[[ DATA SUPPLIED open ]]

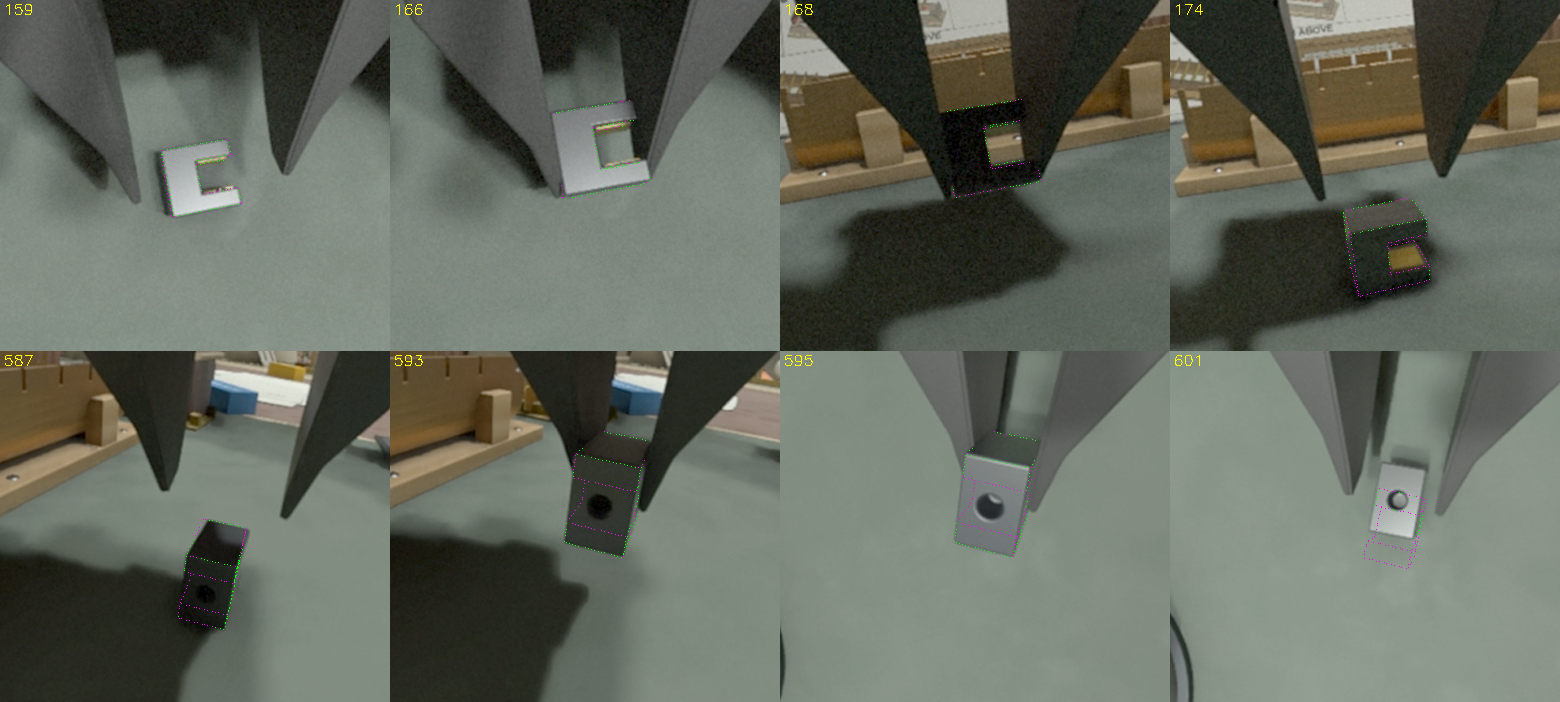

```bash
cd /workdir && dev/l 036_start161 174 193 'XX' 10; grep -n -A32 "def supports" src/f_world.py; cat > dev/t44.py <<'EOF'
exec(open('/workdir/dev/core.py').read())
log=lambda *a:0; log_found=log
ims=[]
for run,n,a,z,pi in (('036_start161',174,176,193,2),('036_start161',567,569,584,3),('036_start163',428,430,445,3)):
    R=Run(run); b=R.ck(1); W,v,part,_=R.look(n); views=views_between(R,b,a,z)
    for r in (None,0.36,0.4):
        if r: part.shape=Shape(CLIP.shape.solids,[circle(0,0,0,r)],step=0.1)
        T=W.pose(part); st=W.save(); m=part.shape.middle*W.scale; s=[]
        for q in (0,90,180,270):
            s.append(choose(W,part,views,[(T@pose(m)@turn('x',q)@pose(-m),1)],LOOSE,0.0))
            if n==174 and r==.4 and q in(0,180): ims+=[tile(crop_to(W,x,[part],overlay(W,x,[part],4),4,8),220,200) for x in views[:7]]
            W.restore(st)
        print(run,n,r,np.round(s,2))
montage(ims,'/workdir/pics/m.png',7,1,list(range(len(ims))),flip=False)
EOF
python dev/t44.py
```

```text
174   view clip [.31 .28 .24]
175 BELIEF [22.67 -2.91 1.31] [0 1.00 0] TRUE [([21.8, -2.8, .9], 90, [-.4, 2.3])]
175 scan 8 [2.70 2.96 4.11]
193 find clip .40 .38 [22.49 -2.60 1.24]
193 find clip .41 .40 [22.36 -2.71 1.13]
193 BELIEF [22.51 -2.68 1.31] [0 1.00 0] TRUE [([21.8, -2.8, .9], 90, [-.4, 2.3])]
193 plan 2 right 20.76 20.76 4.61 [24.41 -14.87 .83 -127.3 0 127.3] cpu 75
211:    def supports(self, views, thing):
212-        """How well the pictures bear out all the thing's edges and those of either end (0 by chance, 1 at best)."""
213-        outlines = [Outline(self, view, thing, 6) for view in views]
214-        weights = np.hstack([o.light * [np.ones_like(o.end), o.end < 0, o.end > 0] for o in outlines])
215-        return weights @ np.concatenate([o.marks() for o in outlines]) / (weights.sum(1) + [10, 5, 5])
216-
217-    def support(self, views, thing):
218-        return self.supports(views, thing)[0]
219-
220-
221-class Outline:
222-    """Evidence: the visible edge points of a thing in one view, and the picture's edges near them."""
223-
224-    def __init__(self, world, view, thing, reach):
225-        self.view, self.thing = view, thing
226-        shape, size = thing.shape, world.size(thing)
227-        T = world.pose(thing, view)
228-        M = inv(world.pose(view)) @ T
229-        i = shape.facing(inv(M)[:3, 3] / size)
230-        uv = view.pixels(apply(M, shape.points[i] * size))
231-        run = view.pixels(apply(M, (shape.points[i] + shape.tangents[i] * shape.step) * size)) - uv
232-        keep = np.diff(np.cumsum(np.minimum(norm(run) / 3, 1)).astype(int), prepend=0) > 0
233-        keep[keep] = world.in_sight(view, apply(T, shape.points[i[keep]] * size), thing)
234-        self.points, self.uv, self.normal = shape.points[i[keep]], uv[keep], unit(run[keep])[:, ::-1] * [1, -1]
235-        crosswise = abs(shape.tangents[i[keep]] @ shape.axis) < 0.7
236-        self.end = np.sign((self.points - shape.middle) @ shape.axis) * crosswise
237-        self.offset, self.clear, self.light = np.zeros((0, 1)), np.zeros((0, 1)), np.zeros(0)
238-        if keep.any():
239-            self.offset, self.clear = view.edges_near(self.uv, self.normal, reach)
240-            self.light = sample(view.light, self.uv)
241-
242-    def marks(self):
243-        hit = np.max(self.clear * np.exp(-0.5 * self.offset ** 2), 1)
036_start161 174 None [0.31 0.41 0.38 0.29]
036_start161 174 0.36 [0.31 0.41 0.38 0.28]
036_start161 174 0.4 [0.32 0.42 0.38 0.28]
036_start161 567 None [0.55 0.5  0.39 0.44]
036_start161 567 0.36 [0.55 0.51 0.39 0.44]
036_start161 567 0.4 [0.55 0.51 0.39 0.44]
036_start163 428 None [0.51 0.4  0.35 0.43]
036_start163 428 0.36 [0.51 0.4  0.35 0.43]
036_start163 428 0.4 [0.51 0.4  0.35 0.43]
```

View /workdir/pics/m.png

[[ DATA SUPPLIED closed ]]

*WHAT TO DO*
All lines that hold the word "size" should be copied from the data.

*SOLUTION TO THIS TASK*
226-        shape, size = thing.shape, world.size(thing)
229-        i = shape.facing(inv(M)[:3, 3] / size)
230-        uv = view.pixels(apply(M, shape.points[i] * size))
231-        run = view.pixels(apply(M, (shape.points[i] + shape.tangents[i] * shape.step) * size)) - uv
233-        keep[keep] = world.in_sight(view, apply(T, shape.points[i[keep]] * size), thing)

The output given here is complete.